Begitu tiba di pintu utama, Azka secara perlahan-lahan membukanya guna melihat sosok orang yang telah mengunjunginya pada pagi hari ini. Ia menggeleng pelan, saat mendapati kehadiran Livia dan Rhea tepat di depan ruangan pribadinya.
“Ternyata kalian, gue kira siapa,” kata Azka, sembari sedikit memperbaiki posisi Pixel.
Livia mengukir senyuman tipis sambil memperbaiki letak kacamatanya yang sedikit turun, tetapi itu tidak berlangsung lama, karena dirinya refleks mengerutkan kening saat melihat Azka tengah menggendong seekor kucing. “Eh … kucing? Kucing siapa itu, Az?”
Rhea terkekeh pelan sebelum Azka sempat menjawab. “Itu Pixel … kemarin dia resmi jadi anaknya Azka.”
Livia membelalakkan mata saat mendengar hal itu. “Lu dua detik aja tanpa drama hidup baru tuh nggak bisa, ya?”
Azka menggeleng kecil saat mendengar hal itu, memeluk Pixel lebih erat seolah mencari ketenangan dari bulu halus kucing mungil itu. “Udah lah … masuk dulu.
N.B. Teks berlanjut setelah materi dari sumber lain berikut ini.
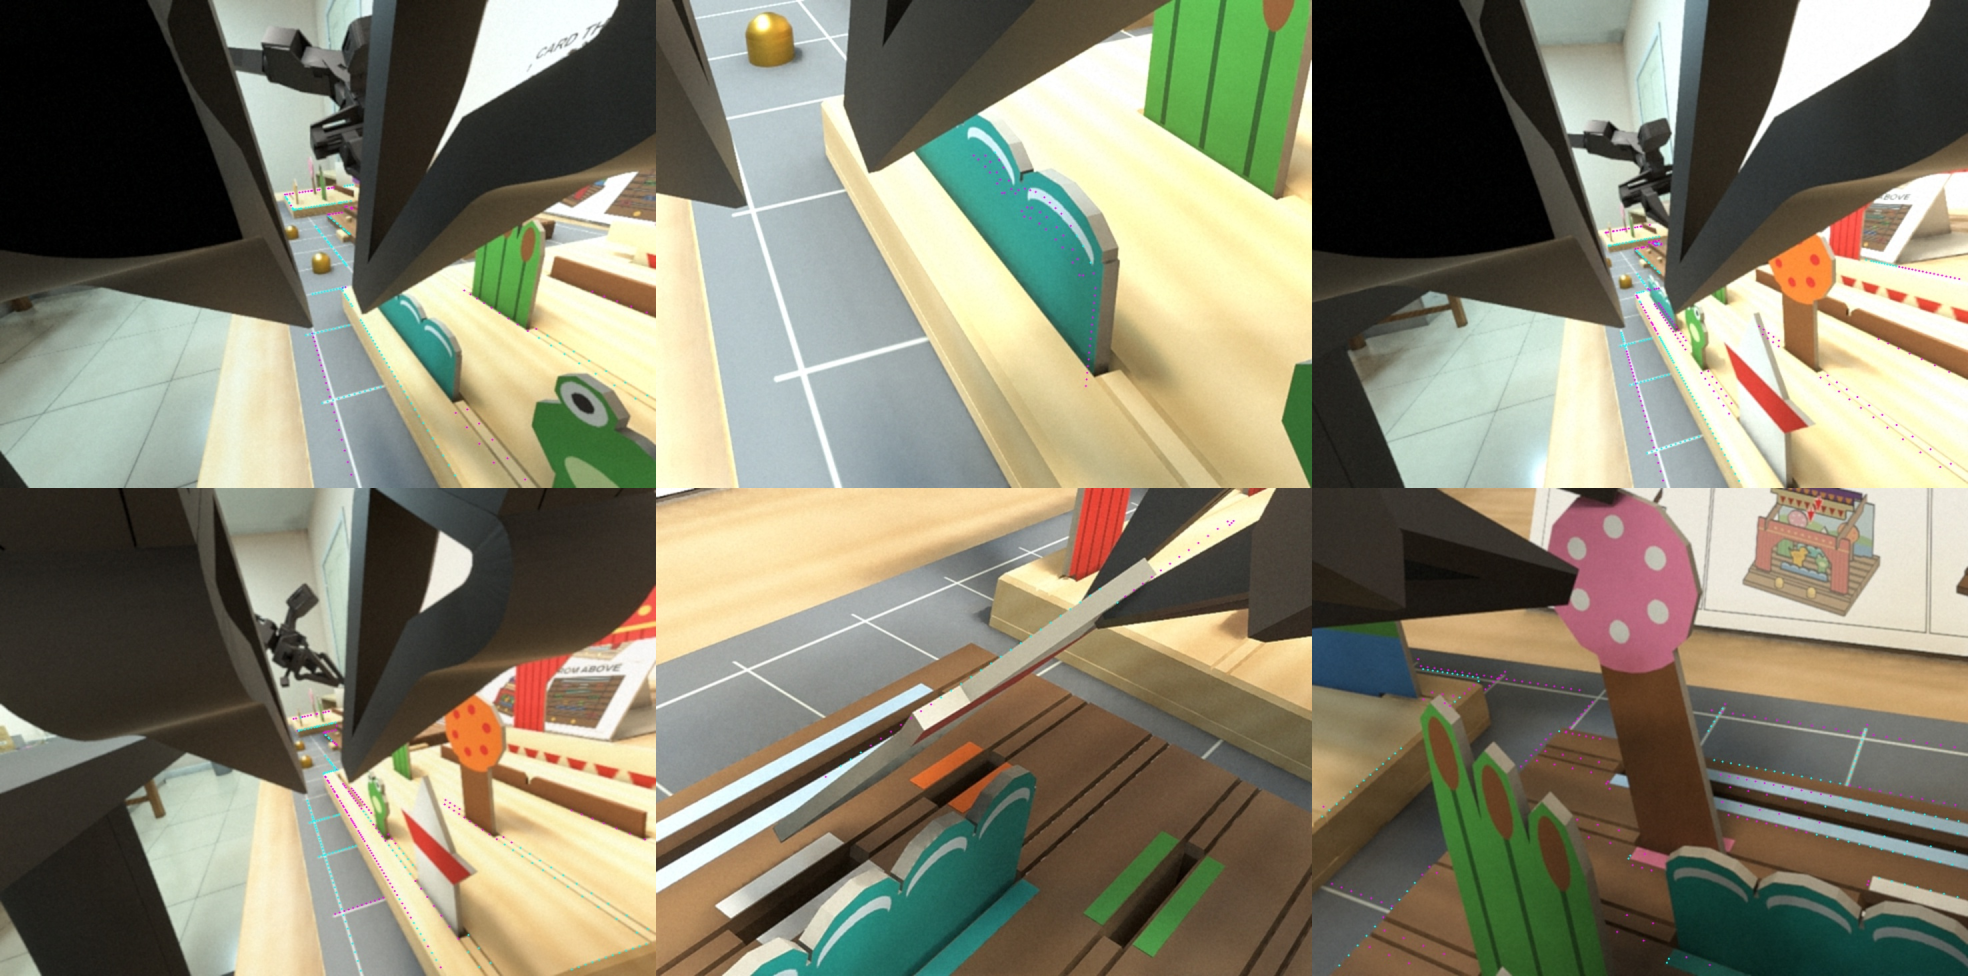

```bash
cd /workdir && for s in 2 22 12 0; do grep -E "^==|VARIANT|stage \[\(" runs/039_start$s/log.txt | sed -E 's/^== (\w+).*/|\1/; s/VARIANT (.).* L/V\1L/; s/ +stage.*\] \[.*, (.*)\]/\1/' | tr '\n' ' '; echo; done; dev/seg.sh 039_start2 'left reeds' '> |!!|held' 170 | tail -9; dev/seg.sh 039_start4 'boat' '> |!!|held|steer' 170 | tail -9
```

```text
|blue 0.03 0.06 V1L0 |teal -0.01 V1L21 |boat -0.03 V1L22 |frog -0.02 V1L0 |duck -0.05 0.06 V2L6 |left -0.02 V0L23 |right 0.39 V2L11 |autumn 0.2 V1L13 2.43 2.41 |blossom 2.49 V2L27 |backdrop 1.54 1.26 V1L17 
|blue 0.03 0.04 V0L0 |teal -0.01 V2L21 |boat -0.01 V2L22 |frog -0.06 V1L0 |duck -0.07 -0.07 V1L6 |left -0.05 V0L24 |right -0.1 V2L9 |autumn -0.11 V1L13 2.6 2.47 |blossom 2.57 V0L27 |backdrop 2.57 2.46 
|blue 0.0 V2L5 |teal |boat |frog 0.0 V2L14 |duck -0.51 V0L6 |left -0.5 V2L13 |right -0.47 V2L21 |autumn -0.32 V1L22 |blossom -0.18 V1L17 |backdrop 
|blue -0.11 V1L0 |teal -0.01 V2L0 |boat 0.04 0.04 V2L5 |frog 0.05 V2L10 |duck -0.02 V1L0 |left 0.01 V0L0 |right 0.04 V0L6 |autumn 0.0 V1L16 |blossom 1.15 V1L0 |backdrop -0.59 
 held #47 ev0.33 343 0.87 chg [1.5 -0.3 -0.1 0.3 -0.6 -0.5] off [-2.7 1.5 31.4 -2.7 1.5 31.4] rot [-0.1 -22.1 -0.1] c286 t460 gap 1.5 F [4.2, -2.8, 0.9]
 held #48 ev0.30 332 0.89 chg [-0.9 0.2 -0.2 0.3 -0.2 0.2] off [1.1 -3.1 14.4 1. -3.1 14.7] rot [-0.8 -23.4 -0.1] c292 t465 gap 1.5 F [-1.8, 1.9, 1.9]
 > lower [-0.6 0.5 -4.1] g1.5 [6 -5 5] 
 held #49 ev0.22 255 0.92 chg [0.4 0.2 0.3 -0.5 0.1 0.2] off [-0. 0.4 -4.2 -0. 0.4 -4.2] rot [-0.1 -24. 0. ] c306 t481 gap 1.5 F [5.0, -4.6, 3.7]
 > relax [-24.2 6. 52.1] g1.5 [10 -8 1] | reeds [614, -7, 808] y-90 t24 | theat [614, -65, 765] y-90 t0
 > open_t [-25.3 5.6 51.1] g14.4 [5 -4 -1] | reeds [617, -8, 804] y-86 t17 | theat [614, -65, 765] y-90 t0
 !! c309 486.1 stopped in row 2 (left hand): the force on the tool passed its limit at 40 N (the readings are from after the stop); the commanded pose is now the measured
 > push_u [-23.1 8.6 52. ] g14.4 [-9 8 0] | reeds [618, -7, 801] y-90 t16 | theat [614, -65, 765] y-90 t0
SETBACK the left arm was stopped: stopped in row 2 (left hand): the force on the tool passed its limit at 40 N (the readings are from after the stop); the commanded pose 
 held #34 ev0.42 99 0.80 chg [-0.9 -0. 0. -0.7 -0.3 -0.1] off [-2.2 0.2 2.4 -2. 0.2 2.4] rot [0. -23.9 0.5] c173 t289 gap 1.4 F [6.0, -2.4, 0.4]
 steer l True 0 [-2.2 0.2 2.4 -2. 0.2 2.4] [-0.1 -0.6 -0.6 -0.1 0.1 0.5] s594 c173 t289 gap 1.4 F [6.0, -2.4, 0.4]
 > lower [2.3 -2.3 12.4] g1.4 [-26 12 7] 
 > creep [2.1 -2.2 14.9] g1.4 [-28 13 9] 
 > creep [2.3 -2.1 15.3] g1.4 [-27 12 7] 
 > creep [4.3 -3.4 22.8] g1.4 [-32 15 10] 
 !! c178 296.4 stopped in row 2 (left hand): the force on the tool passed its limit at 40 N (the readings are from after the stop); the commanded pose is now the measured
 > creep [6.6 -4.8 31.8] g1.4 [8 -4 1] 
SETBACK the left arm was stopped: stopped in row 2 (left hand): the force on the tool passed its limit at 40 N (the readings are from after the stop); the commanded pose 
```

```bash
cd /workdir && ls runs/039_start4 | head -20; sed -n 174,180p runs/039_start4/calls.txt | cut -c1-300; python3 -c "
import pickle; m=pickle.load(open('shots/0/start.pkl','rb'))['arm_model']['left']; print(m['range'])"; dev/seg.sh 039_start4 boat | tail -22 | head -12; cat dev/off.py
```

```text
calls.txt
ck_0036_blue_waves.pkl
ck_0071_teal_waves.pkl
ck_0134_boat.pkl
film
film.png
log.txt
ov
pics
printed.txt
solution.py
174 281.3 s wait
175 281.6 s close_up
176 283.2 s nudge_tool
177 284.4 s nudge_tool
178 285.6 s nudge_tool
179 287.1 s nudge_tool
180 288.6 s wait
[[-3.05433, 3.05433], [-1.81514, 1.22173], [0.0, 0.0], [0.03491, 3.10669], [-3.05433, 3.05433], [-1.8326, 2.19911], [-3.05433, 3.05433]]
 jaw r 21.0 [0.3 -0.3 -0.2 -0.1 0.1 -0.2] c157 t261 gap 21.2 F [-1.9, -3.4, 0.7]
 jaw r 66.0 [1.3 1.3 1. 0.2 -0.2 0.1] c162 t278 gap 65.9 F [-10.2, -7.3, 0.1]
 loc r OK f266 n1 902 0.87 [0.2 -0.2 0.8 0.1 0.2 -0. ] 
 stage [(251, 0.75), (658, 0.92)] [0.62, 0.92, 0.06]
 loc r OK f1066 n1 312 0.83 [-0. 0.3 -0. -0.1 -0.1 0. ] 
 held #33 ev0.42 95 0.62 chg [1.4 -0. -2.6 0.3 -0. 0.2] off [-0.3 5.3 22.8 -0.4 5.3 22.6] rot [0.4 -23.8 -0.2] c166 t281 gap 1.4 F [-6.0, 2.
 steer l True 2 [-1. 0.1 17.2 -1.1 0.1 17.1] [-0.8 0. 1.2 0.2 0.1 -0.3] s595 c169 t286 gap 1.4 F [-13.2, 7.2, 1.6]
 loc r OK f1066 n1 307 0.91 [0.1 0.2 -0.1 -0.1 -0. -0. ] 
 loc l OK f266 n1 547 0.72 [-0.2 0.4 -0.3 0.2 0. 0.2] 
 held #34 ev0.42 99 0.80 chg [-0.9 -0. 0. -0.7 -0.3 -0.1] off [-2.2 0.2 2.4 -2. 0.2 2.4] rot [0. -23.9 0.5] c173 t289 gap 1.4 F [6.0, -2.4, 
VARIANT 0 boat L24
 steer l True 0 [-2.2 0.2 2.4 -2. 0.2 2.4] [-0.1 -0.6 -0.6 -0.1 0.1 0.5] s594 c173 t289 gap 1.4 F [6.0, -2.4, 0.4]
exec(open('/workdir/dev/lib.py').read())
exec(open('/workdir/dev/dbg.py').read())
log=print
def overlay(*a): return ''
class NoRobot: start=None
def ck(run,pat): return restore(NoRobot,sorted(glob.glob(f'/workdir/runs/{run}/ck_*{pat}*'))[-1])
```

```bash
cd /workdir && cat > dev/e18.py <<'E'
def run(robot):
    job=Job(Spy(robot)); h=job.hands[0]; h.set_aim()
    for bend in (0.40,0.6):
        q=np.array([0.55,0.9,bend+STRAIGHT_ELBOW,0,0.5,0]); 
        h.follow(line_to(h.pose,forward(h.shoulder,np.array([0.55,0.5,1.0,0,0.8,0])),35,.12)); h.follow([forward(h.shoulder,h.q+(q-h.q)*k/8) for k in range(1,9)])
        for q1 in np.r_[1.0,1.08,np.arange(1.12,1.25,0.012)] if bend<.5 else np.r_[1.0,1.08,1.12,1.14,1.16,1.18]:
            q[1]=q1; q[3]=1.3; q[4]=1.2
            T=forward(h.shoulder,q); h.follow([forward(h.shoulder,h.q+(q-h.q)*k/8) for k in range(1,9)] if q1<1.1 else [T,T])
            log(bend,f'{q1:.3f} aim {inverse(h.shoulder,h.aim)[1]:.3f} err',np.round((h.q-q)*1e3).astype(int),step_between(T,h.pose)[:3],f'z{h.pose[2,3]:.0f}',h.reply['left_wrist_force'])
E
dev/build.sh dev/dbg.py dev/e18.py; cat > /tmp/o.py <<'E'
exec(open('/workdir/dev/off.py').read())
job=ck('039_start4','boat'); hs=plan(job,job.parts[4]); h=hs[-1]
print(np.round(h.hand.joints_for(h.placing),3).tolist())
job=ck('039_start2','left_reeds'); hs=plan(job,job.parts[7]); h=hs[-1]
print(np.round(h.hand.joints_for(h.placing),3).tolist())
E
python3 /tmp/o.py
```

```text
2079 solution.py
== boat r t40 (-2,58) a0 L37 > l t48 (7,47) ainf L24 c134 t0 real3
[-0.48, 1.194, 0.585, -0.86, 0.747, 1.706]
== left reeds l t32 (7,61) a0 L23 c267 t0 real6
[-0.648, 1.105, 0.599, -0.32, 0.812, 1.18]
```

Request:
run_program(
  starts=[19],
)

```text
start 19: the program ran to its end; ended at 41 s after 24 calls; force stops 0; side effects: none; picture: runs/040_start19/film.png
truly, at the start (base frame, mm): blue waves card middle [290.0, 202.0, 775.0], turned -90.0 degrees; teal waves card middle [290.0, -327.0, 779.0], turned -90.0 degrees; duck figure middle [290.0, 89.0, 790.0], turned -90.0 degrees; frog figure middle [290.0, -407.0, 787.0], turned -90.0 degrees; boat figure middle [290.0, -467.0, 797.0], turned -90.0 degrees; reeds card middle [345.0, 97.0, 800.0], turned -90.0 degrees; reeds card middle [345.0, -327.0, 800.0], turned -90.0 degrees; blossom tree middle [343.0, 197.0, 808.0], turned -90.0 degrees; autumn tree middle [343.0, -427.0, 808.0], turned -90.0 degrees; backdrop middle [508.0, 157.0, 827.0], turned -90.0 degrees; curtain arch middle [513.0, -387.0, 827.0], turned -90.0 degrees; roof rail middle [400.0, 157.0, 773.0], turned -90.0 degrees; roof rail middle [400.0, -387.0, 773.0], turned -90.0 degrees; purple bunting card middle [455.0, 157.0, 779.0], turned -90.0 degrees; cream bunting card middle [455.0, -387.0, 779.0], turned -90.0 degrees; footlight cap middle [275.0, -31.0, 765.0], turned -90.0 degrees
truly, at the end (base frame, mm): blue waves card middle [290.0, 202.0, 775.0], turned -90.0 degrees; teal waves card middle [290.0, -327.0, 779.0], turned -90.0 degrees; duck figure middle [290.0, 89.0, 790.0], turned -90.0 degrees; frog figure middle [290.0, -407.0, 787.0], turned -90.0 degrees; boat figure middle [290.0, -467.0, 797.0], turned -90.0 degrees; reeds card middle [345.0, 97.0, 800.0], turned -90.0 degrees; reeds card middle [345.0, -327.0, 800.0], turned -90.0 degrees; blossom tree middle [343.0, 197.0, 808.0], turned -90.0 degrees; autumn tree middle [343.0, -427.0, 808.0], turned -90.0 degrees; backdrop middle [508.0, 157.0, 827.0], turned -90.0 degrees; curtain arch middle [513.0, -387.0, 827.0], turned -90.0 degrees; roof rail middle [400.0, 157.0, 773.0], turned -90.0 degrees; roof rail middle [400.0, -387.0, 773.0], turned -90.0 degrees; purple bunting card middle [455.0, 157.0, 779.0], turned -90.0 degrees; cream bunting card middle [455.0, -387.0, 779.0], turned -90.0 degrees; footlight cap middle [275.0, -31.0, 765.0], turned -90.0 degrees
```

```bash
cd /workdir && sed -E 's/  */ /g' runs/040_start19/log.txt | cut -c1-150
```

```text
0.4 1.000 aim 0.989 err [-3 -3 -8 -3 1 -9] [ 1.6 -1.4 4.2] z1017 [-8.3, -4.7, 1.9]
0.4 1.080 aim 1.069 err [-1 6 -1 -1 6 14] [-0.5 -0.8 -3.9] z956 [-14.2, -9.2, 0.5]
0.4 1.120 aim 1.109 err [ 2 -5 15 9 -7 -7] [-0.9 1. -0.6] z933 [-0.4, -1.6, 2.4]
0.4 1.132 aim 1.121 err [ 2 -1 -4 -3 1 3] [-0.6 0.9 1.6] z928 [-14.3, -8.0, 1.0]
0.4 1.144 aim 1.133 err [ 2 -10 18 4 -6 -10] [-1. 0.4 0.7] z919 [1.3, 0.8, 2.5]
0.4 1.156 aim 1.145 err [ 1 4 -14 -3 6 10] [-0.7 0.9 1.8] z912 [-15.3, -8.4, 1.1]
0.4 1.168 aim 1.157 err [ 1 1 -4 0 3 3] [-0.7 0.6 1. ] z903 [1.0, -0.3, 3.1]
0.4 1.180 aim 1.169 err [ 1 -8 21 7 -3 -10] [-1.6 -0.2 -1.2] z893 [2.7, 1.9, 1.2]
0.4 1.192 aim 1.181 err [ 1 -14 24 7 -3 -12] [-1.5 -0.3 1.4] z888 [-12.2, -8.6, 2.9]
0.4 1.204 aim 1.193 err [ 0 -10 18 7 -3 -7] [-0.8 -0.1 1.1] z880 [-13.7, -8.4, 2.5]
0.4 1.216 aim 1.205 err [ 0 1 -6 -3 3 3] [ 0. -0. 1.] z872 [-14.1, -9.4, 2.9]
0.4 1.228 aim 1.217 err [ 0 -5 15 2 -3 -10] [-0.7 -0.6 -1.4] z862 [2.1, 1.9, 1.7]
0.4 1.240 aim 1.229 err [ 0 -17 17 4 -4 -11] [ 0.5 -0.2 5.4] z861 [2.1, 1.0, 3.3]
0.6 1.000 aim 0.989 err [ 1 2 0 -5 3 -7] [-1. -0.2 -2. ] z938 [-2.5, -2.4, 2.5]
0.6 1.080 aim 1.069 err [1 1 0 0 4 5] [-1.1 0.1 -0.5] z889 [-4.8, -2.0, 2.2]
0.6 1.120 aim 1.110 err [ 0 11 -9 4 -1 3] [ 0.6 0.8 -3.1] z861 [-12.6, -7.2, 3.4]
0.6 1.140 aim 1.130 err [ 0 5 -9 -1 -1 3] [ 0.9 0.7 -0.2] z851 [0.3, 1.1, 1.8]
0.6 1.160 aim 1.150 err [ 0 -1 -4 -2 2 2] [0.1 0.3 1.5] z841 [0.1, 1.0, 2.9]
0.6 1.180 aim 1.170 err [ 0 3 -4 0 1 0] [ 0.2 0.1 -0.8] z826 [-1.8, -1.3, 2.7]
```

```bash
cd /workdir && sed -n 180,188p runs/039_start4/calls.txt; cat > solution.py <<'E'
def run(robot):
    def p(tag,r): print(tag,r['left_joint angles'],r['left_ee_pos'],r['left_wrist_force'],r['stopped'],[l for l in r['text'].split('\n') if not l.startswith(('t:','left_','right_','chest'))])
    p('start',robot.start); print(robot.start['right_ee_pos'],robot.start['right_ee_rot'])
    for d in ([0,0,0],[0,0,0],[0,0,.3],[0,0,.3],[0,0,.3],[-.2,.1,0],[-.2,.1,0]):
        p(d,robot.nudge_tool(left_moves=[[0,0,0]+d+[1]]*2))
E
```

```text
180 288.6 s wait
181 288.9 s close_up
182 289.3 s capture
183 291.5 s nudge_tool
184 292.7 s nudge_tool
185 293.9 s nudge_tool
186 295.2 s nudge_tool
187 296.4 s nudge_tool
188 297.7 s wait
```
Jangan bikin hewan gue kedinginan.”
Rhea dan Livia saling pandang sejenak, sebelum melangkahkan kaki masuk ke dalam ruangan apartemen milik sahabat baik mereka berdua itu.
Sepanjang perjalanan, Rhea dan Livia mengajak Azka untuk mengobrol serta bercanda ria, membuat cowok itu secara perlahan-lahan mulai menghilangkan semua rasa pusing dari mimpi yang pada pagi hari ini telah dialami.